The American Academy of Pediatrics (AAP) recently reaffirmed its 2018 position on youth who suffer from gender dysphoria while simultaneously calling on a systematic review of the evidence of how to treat such children.

Looking back on the AAP’s 2018 statement, as pediatricians, we both agree with the 2018 report that we “must protect youth who identify as Transgender and Gender Diverse from discrimination and violence.” It’s our job to protect children.

However, we do not think the 2018 report is following the millennia-old tenet of “do no harm.” The conclusions included in that 2018 position recommend that youth who identify as transgender have access to “comprehensive, gender-affirming, and developmentally appropriate health care” that is covered by insurance.

The increasing call in the U.S. for the daily release of hormones into young bodies, or extensive surgical procedures, with scant evidence of benefit while our European counterparts are restricting gender transitions for youth is doing more than raising eyebrows. This push, plus demands that it be covered by insurance at a time when so many other claims are being denied is not only potentially causing long-term harm to young people, but further eroding trust in our U.S. medical system.

Those AAP conclusions were published a year after Dr. Rachel Levine, who identifies as transgender and is now a high-level HHS secretary, sent an email to the co-founder of the Children’s Hospital of Philadelphia gender clinic, writing: “I know that we had discussed at US PATH [Professional Association for Transgender Health] the possibility of gender confirmation surgery for young people under 18 years of age. This could include top surgery for trans young men and top and bottom surgery for trans young women. Is there any literature to support this protocol?”

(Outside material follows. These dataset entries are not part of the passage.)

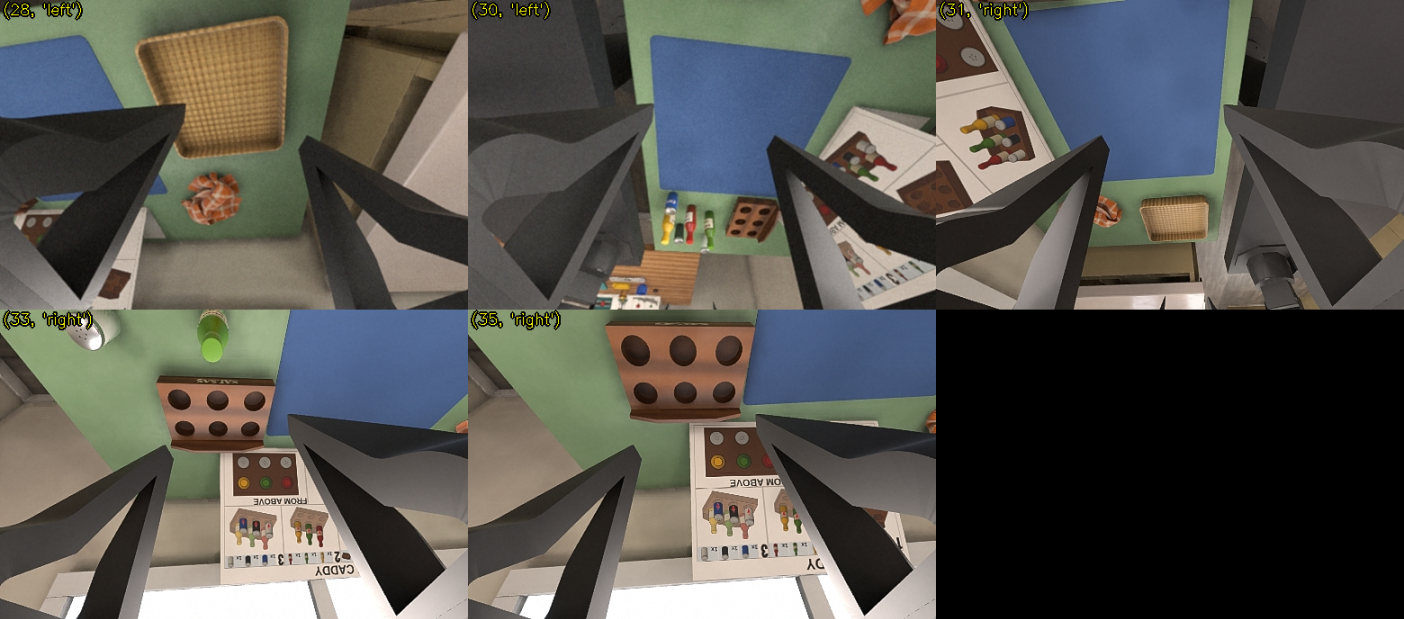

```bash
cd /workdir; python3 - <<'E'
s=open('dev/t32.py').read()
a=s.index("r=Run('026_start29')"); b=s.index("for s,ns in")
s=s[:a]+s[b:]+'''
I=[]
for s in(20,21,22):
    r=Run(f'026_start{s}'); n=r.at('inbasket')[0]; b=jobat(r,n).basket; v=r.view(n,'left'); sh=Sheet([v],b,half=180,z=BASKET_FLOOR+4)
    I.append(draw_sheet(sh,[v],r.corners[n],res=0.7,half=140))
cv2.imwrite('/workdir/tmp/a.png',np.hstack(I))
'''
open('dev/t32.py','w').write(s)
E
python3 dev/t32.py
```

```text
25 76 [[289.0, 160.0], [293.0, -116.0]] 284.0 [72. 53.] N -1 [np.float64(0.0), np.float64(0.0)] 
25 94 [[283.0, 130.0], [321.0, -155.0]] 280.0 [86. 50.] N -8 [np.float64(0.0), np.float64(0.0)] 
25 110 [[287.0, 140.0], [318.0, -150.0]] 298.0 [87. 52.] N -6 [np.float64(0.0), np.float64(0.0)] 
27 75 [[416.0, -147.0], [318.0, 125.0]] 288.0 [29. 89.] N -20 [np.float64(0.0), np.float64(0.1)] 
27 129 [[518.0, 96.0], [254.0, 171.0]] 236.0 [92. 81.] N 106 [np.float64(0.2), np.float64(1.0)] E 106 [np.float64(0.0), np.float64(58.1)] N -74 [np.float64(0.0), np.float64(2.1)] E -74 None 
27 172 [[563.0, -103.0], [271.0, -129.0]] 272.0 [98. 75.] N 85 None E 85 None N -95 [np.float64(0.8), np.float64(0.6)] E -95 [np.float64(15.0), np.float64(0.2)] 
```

The reply: “I’m not aware of existing literature but it is certainly happening. I think we’ve had more than 10 patients who have had chest surgery under 18 (as young as 15) and 1 bottom surgery (17).”

Despite the lack of evidence, nearly $17 million tax dollars has been spent on pediatric gender transition treatments in recent years in Pennsylvania alone.

“There is not a full range of evidence to support the treatments that we’re using,” said the director of the gender clinic at Chicago’s largest children’s hospital. His reward for not following evidence-based medicine is a $5.7 million grant from the NIH.

The FDA recently issued a warning against using some of the puberty blockers due to short-term neurological side effects. No one knows the long-term effects of introducing the hormones to a young brain or what the forever term use will bring to the future of these patients.

Despite the warnings, 14,726 minors with gender dysphoria started hormone treatment from 2017 through 2021. And 832 irreversible surgeries were performed on minors for gender dysphoria between 2019-2021. These numbers are expected to rise as gender dysphoria diagnoses have tripled between those years, at an accelerating pace.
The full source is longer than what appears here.